September 10, 2007 |  8:12 pm

Funny how these things happen. It's probably maybe a coincidence. Perhaps.

But when The Times called Hillary Clinton's campaign this afternoon to say it had e-mails showing internal concerns about their major fundraiser Norman Hsu's reputation, it took all of five minutes for the Clinton folks to announce that they were returning $850,000 from 260 different donors associated with Hsu.

Yet these e-mails have been available to the campaign since June.

The Times revealed a week ago that Hsu, who has raised millions for various Democrats including Sens. Barack Obama, Joe Biden, Edward Kennedy and Dianne Feinstein, was a fugitive from California authorities on a swindling charge.

It took two days then for Clinton to say she would donate $23,000 from Hsu to charity and for Hsu to say he would stop raising money. Initially, Howard Wolfson, a Clinton spokesman, said, "During Mr. Hsu's many years of active participation in the political process, there has been no question about his integrity or his commitment to playing by the rules, and we have absolutely no reason to call his contributions into question or to return them."

Hsu subsequently turned himself into authorities, posted $250,000 in bail and then vanished again.

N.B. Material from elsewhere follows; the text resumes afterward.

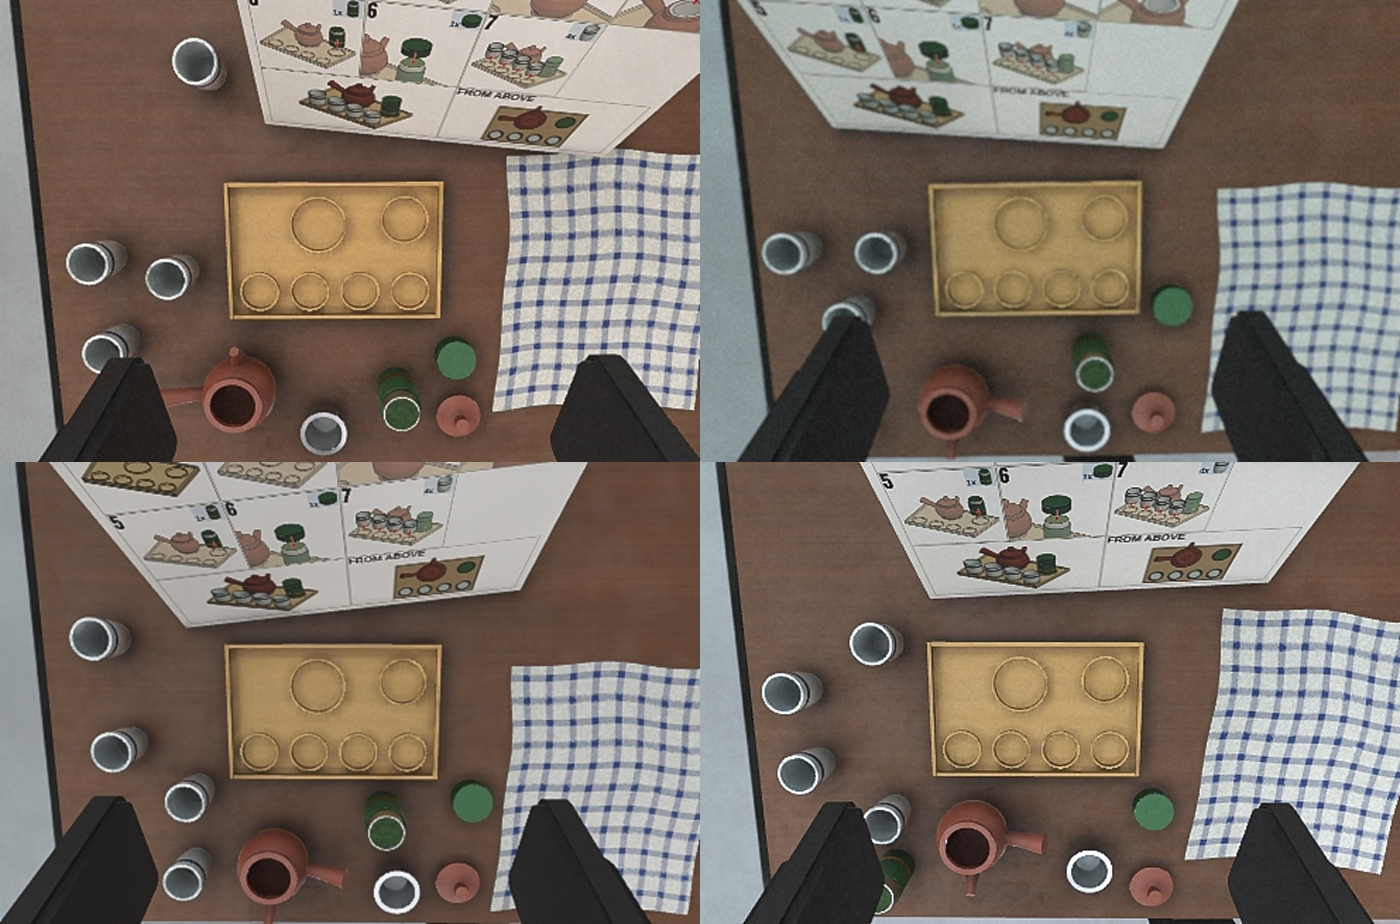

He was re-arrested in Colorado after falling ill on a train and remains in a Grand Junction hospital under FBI guard.

In a mid-June e-mail to a party official, Clinton's West Coast campaign finance director, Samantha Wolf, wrote of the 56-year-old Hsu, "He is COMPLETELY legit." Wolf has since also left the campaign.

In their hasty announcement today, Clinton campaign officials said they were instituting even newer procedures to examine the background of major contributors including criminal checks. Even cursory examination of easily available public records, however, would have raised red flags over Hsu's financial and legal activities.